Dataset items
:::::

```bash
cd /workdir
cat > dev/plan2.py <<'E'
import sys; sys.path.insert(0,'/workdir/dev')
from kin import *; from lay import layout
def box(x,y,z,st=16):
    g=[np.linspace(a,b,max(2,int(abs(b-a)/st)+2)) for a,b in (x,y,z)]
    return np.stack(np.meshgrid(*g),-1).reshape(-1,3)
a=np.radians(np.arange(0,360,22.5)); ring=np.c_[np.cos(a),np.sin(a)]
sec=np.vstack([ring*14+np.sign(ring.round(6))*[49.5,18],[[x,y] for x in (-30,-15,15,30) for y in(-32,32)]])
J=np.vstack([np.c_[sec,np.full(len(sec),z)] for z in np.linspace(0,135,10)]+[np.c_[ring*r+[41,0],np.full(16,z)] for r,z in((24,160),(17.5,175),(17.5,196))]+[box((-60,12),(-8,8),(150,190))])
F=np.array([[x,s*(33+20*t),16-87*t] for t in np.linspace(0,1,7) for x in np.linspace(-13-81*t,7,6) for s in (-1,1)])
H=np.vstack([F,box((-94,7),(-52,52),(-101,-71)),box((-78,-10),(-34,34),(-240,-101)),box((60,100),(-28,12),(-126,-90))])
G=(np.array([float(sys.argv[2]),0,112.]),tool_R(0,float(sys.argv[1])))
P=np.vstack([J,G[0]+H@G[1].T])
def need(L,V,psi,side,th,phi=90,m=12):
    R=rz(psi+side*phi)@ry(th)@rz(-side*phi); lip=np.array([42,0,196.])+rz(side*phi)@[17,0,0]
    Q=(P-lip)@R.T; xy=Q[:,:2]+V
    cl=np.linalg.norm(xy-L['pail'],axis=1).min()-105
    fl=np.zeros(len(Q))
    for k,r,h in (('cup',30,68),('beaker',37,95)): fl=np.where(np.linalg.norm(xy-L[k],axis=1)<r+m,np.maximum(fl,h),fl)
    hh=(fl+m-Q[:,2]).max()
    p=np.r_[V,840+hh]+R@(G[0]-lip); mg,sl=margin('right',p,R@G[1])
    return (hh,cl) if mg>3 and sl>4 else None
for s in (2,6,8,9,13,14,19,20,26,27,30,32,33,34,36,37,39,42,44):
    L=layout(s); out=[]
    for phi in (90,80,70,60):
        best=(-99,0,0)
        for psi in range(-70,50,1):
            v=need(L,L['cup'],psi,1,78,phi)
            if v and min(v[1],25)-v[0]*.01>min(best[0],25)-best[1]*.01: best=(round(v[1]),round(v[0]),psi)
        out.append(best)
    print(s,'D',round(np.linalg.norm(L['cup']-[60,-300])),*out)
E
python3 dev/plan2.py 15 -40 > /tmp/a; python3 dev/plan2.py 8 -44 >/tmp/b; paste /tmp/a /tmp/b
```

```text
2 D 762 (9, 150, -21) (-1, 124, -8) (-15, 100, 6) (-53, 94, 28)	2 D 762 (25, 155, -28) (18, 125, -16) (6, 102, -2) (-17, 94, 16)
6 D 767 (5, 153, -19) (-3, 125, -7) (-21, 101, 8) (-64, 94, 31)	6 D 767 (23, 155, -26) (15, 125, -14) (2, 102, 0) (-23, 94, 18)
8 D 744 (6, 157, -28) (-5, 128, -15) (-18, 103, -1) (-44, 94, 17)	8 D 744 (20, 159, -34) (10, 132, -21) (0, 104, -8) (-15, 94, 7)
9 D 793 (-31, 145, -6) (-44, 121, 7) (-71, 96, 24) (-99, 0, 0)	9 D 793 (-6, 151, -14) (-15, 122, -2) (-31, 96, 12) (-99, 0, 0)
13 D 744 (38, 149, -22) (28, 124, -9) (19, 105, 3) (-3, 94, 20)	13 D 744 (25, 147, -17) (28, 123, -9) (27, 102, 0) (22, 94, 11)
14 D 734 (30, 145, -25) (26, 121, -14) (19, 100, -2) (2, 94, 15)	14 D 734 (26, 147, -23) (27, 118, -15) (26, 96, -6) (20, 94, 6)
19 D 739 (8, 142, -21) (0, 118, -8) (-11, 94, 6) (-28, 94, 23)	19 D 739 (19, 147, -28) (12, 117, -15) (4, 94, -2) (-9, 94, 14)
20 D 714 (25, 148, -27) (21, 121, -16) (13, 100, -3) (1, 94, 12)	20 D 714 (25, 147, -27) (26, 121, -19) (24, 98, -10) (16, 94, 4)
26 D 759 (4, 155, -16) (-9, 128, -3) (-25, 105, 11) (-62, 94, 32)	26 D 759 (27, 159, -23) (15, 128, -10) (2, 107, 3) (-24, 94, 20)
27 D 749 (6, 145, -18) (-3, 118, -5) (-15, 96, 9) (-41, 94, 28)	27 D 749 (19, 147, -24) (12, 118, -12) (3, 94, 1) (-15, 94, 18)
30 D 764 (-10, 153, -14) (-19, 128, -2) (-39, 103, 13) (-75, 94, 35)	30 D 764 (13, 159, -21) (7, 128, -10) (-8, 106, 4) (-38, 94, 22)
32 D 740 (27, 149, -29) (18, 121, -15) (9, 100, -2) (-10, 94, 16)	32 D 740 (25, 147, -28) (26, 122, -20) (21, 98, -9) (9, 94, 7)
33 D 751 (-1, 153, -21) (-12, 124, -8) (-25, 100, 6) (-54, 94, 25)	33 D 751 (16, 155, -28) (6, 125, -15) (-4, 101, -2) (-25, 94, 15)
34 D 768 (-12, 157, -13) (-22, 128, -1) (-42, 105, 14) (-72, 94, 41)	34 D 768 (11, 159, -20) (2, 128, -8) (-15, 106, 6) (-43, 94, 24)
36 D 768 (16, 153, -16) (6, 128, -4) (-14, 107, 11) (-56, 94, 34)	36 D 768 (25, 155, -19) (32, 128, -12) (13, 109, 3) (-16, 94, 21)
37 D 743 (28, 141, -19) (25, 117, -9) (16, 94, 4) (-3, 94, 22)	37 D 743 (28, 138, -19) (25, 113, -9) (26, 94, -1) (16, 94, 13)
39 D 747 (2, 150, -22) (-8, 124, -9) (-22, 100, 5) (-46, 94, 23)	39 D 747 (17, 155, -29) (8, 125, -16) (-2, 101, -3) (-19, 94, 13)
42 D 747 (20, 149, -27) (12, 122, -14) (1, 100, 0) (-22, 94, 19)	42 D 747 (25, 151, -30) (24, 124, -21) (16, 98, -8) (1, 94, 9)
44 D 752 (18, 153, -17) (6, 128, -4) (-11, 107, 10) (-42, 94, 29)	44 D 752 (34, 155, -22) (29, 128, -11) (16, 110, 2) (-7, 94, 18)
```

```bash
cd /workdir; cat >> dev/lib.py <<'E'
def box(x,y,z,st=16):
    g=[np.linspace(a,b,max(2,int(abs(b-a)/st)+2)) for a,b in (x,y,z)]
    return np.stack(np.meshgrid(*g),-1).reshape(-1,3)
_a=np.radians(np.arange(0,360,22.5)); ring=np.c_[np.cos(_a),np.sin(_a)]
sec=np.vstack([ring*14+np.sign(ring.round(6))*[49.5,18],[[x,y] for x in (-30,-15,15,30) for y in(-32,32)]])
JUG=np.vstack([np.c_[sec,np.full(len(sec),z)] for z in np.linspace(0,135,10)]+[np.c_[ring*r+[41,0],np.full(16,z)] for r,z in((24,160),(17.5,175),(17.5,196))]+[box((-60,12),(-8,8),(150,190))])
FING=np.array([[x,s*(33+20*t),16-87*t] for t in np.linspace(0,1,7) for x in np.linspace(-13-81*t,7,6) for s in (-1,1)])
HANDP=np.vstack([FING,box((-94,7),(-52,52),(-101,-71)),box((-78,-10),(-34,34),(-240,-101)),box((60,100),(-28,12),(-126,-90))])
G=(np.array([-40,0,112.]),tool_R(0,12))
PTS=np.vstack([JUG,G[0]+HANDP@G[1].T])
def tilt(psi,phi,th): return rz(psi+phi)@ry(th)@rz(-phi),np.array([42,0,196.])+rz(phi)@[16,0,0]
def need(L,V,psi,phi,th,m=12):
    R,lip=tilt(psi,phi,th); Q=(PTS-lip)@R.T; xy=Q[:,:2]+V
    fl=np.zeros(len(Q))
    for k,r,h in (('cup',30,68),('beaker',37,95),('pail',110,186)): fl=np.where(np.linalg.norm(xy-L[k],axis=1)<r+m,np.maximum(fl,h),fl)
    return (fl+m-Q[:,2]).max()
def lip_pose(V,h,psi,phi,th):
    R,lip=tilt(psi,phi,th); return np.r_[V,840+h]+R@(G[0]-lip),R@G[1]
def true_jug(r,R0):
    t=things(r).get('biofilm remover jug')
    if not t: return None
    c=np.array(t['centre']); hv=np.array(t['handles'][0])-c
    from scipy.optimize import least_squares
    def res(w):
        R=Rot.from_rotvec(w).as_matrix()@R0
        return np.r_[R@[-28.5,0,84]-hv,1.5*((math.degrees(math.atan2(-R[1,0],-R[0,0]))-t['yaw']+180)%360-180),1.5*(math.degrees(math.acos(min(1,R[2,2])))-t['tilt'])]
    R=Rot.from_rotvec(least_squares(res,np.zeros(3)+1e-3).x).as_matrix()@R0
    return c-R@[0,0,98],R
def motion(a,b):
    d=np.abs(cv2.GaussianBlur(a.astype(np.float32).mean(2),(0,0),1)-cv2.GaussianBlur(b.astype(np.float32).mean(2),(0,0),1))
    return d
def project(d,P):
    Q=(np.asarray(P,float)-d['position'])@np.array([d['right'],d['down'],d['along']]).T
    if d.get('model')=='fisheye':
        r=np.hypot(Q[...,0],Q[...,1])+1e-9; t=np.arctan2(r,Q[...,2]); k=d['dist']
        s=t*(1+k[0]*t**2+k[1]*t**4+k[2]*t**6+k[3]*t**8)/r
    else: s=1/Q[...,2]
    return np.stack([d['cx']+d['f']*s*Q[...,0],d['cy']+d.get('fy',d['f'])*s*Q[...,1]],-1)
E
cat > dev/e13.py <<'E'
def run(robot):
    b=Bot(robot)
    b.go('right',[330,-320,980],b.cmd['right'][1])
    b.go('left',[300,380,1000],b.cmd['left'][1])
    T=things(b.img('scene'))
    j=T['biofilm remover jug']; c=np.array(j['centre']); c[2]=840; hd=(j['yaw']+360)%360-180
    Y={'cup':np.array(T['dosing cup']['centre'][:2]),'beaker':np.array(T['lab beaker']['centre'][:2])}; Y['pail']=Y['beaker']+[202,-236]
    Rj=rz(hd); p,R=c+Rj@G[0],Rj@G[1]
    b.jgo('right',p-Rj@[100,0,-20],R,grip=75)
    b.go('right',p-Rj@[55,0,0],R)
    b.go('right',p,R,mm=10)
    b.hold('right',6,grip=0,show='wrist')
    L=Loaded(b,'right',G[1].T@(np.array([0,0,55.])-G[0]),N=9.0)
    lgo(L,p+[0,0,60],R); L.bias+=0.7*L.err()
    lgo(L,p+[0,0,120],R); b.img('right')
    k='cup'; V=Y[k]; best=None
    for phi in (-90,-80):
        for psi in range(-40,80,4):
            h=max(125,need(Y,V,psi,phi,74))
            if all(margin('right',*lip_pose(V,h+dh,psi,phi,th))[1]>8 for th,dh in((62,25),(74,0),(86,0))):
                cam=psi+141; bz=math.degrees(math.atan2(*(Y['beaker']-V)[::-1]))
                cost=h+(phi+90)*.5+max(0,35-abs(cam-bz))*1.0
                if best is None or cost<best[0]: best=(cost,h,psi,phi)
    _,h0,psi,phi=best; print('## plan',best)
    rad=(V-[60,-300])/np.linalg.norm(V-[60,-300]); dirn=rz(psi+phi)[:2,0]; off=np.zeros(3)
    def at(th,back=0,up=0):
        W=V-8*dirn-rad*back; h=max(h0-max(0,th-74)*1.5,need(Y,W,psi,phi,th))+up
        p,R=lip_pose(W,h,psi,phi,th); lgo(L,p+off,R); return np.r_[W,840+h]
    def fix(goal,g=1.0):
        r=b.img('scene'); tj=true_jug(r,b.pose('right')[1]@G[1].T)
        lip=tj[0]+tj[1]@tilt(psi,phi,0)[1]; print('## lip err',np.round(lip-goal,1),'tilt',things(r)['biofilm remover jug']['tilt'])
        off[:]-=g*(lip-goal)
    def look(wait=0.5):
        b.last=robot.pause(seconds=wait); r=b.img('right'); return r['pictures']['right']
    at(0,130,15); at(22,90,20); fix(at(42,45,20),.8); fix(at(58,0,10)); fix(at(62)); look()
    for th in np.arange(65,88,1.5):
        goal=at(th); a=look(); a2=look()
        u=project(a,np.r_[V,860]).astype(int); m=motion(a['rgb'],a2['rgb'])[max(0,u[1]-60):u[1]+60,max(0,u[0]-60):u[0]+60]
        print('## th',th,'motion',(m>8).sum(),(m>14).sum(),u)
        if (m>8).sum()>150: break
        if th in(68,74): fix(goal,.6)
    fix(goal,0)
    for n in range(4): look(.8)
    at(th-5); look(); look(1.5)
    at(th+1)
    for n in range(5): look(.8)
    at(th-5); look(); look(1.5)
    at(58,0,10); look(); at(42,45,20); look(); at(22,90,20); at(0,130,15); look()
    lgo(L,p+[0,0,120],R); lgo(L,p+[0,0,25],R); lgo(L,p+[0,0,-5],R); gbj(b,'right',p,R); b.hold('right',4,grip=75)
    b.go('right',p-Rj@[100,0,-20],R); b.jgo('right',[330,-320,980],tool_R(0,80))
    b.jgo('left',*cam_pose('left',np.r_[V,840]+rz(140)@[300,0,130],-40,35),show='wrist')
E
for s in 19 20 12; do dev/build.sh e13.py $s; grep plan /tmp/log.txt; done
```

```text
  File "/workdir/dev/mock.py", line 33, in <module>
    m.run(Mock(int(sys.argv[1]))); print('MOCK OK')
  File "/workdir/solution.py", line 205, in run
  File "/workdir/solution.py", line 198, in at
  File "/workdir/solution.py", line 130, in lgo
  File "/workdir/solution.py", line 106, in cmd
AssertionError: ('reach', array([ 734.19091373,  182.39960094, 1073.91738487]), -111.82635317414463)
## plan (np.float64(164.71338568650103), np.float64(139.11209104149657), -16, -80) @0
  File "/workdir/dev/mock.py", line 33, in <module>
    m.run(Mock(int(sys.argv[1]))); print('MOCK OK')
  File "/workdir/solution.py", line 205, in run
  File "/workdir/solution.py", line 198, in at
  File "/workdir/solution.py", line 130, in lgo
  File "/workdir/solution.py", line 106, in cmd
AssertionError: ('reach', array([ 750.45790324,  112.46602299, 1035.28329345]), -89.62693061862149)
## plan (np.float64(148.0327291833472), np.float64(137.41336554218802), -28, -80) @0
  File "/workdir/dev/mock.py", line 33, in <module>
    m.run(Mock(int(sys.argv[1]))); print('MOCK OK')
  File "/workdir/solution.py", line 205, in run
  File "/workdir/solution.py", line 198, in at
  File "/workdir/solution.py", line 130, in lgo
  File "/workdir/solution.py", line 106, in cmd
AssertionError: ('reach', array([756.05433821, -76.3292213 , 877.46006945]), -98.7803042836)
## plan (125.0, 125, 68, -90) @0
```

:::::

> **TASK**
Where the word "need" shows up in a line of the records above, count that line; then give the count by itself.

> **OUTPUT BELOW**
5